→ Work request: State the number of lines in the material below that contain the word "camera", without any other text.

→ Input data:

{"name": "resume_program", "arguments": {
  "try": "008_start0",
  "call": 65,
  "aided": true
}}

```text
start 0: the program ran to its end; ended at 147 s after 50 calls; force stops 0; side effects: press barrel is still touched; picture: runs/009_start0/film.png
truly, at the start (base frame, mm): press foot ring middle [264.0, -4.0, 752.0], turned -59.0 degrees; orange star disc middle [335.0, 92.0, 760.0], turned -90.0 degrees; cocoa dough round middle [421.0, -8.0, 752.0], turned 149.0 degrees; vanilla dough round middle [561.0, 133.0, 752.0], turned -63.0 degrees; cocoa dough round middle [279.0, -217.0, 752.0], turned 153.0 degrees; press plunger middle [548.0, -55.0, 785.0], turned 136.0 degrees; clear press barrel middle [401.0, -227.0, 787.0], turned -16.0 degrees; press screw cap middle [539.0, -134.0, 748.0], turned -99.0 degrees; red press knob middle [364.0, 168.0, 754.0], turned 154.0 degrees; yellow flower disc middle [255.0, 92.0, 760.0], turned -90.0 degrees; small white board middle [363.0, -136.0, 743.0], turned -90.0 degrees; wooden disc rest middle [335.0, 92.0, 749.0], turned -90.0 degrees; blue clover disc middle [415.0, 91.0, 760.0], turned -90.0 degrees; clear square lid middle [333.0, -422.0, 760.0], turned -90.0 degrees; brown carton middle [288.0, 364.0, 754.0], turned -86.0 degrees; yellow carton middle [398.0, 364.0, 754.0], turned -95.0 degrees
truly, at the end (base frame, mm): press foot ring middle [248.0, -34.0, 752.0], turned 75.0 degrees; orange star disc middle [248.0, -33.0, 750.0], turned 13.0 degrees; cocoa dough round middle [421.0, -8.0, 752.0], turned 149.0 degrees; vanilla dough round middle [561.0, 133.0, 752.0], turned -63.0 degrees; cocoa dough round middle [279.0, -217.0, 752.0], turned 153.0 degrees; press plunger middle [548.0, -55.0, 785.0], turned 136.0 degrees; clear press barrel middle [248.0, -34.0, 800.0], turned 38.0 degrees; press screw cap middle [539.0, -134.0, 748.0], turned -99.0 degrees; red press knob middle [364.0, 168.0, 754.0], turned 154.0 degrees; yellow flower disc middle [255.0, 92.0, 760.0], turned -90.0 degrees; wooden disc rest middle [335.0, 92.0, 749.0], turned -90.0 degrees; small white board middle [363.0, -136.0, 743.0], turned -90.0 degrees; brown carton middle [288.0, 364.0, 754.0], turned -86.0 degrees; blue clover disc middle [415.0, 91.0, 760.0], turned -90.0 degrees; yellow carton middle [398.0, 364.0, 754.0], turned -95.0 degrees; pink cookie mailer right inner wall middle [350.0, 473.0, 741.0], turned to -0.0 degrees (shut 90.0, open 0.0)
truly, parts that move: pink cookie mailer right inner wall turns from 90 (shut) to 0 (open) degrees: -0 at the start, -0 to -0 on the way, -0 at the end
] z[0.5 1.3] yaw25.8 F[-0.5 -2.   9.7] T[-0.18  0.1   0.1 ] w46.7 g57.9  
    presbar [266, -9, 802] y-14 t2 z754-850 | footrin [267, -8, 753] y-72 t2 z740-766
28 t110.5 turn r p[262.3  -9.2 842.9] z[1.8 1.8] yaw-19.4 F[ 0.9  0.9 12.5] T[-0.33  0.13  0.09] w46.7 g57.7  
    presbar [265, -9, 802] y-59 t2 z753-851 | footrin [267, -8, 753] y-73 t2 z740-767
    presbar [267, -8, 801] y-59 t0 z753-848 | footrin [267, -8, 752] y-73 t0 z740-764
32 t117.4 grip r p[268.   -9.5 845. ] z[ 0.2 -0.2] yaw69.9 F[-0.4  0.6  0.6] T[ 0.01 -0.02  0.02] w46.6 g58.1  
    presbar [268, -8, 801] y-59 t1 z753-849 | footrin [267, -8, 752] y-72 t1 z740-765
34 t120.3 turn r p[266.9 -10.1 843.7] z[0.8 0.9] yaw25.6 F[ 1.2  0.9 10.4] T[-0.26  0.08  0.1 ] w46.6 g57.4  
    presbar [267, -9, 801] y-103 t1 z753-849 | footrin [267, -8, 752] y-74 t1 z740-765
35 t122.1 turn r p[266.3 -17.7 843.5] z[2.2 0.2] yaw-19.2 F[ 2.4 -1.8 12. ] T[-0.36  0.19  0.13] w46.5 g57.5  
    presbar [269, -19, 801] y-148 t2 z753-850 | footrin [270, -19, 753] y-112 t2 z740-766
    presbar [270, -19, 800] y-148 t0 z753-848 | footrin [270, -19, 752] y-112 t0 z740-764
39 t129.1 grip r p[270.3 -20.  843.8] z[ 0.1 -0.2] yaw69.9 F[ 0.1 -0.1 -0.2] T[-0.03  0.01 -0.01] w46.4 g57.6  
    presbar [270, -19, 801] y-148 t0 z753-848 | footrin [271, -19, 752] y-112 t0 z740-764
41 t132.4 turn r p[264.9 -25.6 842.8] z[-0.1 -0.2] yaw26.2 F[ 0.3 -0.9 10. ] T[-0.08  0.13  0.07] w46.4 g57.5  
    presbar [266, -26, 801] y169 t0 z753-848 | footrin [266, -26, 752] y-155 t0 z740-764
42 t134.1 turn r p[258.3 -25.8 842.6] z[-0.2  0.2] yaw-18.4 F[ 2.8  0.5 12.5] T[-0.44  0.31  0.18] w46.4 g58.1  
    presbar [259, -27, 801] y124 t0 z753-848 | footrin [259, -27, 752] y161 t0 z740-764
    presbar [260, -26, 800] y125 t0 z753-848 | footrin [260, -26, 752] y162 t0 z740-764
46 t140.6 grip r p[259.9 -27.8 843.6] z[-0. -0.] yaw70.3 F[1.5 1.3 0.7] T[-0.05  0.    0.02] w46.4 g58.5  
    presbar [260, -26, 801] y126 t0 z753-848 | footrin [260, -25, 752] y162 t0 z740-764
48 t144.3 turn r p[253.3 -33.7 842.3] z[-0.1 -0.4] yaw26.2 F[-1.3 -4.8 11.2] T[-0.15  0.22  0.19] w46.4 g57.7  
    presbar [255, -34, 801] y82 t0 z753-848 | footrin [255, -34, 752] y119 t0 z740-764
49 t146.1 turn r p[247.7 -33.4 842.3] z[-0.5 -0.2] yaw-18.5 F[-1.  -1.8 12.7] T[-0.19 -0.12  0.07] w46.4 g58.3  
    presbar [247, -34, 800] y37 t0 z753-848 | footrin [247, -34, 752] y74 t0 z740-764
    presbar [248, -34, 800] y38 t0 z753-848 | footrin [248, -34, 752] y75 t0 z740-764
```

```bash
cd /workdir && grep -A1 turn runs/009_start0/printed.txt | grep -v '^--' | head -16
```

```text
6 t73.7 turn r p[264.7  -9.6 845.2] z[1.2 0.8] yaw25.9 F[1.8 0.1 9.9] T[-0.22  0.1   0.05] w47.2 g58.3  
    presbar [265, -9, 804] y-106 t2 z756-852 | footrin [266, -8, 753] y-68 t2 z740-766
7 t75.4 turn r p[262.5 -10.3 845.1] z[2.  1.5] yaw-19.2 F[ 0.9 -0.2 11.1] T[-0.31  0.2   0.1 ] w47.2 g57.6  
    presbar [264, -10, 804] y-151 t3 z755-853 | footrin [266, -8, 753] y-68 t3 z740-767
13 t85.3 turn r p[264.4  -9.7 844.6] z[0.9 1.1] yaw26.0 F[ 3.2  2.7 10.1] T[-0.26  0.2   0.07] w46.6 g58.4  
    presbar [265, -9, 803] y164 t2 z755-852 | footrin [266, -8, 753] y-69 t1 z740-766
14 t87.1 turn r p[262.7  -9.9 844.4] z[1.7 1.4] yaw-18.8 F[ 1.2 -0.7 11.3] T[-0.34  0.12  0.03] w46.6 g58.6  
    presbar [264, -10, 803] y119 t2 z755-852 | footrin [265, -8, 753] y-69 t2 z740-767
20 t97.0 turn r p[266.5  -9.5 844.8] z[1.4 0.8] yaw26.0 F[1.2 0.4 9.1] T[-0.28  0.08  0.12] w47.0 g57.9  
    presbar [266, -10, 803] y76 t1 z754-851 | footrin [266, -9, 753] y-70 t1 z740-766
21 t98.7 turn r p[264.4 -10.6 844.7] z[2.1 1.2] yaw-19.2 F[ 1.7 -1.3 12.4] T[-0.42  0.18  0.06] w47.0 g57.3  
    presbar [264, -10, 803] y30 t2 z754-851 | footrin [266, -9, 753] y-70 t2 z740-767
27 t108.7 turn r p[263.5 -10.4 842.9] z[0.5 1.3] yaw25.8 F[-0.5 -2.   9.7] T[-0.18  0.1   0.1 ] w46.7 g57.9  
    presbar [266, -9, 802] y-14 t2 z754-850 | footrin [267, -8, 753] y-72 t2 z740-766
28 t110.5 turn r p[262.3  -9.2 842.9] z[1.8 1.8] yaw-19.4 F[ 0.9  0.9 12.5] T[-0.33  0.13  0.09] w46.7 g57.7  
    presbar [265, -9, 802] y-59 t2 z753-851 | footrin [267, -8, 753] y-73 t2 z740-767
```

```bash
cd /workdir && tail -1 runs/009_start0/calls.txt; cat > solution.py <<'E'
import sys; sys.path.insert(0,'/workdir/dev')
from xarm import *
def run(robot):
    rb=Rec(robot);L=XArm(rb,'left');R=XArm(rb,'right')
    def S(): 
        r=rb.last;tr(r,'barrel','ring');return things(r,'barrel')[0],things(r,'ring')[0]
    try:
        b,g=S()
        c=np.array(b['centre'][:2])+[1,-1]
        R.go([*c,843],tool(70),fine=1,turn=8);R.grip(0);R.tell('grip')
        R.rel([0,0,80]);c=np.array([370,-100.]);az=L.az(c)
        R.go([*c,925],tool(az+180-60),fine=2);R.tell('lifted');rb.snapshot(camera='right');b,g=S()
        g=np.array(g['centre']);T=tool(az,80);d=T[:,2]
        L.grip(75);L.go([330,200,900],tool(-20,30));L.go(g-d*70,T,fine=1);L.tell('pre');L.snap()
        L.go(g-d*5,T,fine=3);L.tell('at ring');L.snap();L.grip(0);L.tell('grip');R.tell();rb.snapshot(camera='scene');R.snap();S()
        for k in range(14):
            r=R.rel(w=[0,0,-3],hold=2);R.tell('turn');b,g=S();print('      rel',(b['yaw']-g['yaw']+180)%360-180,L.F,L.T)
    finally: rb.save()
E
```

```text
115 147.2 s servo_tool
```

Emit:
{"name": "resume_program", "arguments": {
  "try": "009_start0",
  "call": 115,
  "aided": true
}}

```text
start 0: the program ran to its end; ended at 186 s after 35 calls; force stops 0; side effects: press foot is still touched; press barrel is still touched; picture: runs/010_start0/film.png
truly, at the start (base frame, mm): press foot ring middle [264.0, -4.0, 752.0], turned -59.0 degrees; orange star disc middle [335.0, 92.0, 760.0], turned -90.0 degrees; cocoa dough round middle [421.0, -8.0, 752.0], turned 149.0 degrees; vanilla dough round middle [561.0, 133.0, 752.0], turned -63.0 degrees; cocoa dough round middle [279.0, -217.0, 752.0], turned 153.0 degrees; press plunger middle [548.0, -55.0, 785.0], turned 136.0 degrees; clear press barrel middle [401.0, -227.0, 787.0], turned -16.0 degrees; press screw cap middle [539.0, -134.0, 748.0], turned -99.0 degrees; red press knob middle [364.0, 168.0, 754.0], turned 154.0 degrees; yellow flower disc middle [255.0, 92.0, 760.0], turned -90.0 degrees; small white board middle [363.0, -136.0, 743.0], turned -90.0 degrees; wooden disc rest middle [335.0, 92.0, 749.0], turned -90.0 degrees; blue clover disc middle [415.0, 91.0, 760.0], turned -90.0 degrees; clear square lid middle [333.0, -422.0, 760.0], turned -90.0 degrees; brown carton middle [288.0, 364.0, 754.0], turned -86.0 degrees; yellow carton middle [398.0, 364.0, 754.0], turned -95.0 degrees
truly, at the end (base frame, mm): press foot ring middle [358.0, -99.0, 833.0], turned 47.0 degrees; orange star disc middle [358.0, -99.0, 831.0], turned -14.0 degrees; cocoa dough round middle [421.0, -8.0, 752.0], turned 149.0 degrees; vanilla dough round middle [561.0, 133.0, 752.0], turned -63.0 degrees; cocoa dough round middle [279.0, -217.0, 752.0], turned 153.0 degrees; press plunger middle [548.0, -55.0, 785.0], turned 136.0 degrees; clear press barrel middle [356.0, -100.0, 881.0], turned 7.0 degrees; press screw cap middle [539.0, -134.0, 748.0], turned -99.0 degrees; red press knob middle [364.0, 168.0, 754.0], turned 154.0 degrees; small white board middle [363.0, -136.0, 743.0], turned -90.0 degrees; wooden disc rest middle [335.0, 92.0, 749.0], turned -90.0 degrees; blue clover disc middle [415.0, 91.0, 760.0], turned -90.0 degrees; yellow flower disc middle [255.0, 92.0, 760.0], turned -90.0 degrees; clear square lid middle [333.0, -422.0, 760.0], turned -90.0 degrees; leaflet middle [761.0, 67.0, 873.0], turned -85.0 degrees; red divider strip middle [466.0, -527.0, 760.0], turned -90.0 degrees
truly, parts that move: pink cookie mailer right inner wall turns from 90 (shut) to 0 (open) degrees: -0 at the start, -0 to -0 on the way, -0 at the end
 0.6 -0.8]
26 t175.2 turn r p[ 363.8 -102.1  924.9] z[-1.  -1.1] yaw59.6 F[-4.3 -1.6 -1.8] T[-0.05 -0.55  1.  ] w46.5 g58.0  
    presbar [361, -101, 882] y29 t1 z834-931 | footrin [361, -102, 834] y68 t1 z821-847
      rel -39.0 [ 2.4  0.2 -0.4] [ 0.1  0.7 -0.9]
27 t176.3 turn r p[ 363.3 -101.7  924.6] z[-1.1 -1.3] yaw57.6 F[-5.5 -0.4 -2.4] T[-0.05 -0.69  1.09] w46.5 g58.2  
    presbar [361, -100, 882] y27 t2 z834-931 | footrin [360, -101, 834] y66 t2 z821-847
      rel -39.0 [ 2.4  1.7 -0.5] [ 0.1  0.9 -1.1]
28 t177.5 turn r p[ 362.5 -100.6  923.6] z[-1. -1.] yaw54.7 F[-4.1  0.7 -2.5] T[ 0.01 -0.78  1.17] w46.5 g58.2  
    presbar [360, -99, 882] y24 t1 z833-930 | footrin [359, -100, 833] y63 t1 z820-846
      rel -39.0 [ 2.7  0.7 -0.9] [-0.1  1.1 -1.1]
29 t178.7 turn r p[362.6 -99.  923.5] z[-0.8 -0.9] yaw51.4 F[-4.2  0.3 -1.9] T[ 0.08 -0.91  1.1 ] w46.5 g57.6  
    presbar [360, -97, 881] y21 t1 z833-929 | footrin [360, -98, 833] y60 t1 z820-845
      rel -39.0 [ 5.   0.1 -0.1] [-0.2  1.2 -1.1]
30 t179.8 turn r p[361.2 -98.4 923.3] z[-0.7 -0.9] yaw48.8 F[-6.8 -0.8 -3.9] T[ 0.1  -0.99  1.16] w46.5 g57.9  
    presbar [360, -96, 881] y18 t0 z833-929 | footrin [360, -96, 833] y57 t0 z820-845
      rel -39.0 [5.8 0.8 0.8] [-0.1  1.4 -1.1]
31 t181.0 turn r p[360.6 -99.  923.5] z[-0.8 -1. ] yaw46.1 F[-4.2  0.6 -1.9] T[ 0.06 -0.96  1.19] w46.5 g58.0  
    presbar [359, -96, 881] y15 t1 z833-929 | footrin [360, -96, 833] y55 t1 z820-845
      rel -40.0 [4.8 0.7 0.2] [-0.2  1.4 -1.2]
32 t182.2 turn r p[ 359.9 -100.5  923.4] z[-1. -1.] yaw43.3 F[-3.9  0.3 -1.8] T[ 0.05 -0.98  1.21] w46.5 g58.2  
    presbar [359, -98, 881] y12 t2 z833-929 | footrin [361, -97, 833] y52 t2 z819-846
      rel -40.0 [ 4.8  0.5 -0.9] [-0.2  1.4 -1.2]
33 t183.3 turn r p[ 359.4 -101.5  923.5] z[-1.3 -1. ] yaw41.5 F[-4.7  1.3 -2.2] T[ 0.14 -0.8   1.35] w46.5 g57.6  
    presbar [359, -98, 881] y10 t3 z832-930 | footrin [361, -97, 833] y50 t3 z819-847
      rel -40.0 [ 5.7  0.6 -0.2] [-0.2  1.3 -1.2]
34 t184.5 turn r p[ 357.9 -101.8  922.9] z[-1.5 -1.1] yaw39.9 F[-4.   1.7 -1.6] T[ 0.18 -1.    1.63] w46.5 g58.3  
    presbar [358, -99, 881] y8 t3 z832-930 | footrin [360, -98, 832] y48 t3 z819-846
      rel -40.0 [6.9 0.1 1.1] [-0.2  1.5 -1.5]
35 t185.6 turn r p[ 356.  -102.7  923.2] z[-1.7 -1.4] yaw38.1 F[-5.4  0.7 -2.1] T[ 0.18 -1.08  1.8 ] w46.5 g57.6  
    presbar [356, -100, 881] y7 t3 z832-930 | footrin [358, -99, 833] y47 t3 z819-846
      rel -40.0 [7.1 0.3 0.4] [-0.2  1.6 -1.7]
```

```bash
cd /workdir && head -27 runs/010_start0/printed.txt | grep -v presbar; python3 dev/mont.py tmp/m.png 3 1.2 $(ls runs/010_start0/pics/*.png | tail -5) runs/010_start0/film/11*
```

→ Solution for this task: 2